Despite the undoubtedly great potential of adaptive genetic markers, there are certainly some pit-falls regarding whether one should use these markers to delineate or prioritize conservation units. First, it can be difficult to reliably sample or characterize adaptive variation genome-wide from populations. What proportion of adaptive genetic variation is really detectable? Second, even if we can reliably characterize adaptive genes (genome-wide), these might reflect past/historical adaptations that are unimportant today, and perhaps unlikely to be adaptive in future changing environments. However, if some of the adaptive loci are functionally related to the most important bioclimatic variables identified in niche modelling, it should be reasonable to take into account these loci when identifying conservation units.
The walia ibex has features that can make it a useful model species for conservation genetics: it is endangered, with a severely depleted genetic diversity, and is closely related to a domestic species. Studying the genetics of the walia ibex will have an important impact on conservation strategies, but may also contribute to more basic scientific questions.

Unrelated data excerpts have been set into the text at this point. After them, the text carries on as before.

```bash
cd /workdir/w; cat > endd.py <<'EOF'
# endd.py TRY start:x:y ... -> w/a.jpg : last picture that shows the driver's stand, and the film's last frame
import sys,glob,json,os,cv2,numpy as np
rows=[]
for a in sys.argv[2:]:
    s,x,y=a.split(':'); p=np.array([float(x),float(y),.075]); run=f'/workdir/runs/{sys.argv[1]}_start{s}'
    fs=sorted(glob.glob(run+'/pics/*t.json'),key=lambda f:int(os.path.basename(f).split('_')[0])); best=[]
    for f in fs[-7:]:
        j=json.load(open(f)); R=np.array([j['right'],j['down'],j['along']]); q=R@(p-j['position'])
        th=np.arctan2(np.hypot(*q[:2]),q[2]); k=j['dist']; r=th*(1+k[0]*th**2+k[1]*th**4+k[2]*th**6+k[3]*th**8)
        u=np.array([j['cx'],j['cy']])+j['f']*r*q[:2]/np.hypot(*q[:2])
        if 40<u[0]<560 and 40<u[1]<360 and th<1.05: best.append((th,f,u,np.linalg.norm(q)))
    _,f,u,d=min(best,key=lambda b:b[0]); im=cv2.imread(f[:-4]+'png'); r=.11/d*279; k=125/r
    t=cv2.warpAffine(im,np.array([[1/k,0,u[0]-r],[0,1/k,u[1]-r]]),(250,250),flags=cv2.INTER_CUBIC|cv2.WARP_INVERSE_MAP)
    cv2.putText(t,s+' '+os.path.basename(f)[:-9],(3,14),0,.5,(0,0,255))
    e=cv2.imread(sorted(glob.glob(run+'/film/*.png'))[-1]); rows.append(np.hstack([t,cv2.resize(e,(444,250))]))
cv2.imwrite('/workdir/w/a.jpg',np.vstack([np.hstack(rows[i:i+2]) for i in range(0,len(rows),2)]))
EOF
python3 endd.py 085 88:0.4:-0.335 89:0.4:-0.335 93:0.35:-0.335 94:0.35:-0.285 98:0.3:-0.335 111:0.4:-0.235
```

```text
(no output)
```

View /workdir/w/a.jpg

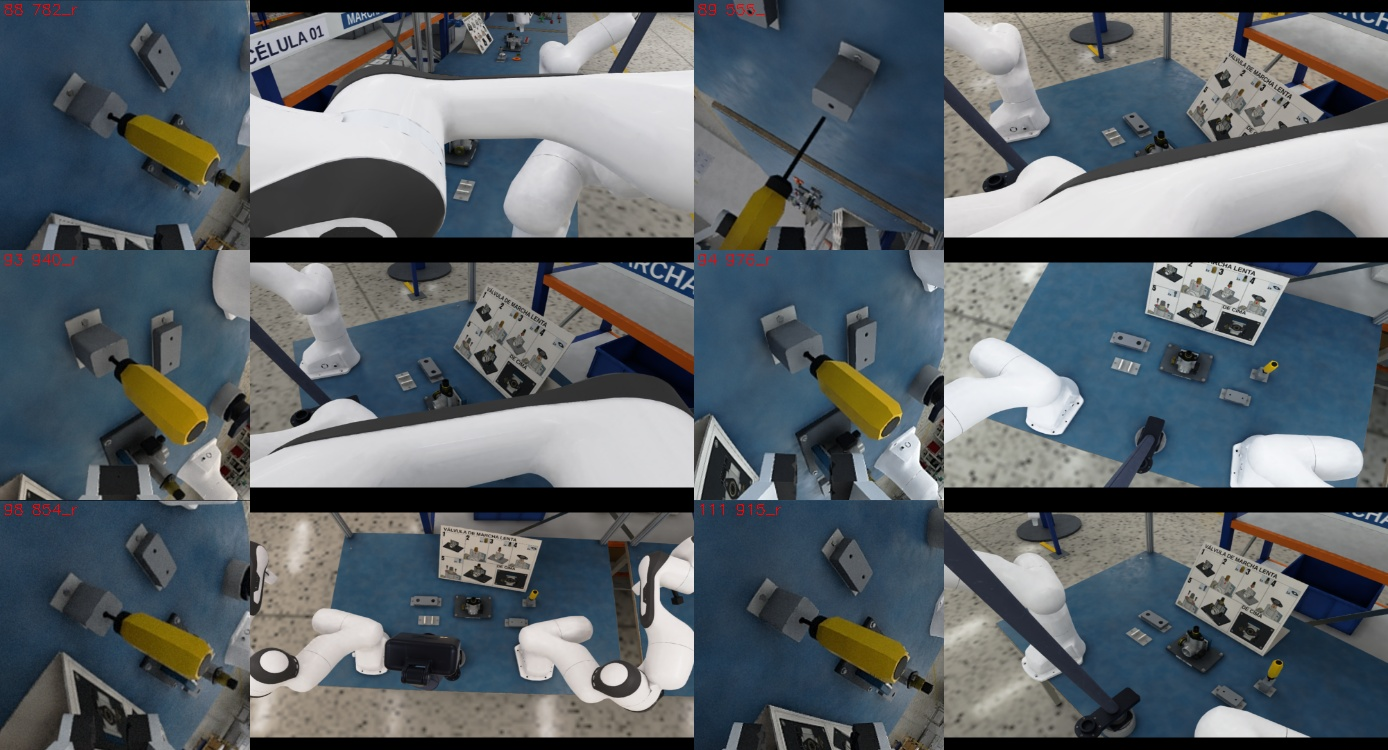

For example, the comparison of the genomes of C. walie and C. nubiana might shed light on the genes responsible for adaptations to extremely contrasted environments. It might also help to understand how a population can persist despite a very low neutral variation.
Finally, when studying endangered species we should always keep in mind the conservation issues. Resources for improving our knowledge of species' genetics will have a huge impact on the future of conservation, but should not be taken from the already scarce resources for management. For the walia ibex, future management strategies should prioritize the establishment of a new population in a protected area, to avoid the extinction of the single current population following a catastrophic event, while facing the issues of poaching, competition with livestock and growing human impact on these high-altitude areas. Indeed, appropriate actions require considerable resources; strategies to increase the ecotourism towards this charismatic ibex might help to gather the money needed to secure the future of the unique biota of the Simen mountains.